Richard Banégas : La Fesci est née en avril 1990, au tout début de l’ouverture politique très mesurée et très contrôlée par le régime de Félix Houphouët-Boigny. Sa naissance correspond aussi à la création du FPI.
Au départ c’est un mouvement étudiant avec, naturellement, des revendications catégorielles, comme tout syndicat étudiant. Mais elle dépasse très largement ces revendications catégorielles pour mettre des aspirations démocratiques au coeur du débat dans l’espace public.
Les étudiants vont donc être le fer de lance de ces revendications en faveur de la liberté politique et de la démocratie, comme ce sera d’ailleurs le cas dans d’autres pays de la sous-région.

Politiquement, la Fesci un mouvement très à gauche.

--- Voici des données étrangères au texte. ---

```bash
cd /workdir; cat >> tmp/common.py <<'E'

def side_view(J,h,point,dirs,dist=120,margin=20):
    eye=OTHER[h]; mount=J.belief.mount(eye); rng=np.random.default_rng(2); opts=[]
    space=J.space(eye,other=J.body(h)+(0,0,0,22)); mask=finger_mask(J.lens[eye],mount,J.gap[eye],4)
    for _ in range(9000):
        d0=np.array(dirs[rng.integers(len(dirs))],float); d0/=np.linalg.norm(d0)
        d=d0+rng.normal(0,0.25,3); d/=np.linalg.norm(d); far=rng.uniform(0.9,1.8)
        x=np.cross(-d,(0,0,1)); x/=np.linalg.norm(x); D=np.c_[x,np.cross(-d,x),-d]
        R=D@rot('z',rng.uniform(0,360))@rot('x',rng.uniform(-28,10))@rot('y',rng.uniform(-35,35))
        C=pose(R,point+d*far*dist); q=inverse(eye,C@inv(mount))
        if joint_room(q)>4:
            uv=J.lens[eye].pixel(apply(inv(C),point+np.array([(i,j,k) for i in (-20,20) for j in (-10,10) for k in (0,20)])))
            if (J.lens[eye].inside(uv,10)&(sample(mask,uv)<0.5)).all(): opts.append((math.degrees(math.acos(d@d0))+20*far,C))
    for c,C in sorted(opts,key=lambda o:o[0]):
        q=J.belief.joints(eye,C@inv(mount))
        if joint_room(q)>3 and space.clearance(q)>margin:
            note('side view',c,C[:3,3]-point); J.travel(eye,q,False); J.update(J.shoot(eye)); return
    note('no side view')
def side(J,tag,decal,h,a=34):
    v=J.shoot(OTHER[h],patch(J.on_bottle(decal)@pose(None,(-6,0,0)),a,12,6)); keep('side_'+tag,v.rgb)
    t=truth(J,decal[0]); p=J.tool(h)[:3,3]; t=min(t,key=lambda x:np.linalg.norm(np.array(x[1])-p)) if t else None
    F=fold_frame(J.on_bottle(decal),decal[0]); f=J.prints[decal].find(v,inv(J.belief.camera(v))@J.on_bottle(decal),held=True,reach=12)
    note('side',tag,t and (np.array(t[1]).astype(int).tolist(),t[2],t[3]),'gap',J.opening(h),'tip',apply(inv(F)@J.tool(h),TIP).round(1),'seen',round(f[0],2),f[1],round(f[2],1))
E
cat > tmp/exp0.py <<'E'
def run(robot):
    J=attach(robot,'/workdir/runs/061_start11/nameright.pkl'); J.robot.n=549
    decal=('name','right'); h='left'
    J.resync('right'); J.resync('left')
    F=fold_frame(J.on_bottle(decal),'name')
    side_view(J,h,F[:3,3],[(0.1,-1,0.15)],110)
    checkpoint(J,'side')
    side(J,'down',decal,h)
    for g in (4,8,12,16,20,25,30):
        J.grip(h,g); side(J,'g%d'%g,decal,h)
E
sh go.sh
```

Il s’agit de la principale organisation de lutte sociale et politique sur les campus avec le FPI et le SYNARES, le syndicat de professeurs. Il y a là toute une galaxie qui se bat en faveur de la démocratie et contre le régime de Houphouët d’abord puis de son successeur, Henri Konan Bédié.
La FESCI s’est donc forgée dans ses batailles presque militaires contre le régime de Bédié qui l’a faite beaucoup souffrir.

Mais rapidement, la Fesci a adopté des pratiques musclées et mafieuses (un terme utilisé y compris par le président Laurent Gbagbo en 2008). Comment l'expliquer ?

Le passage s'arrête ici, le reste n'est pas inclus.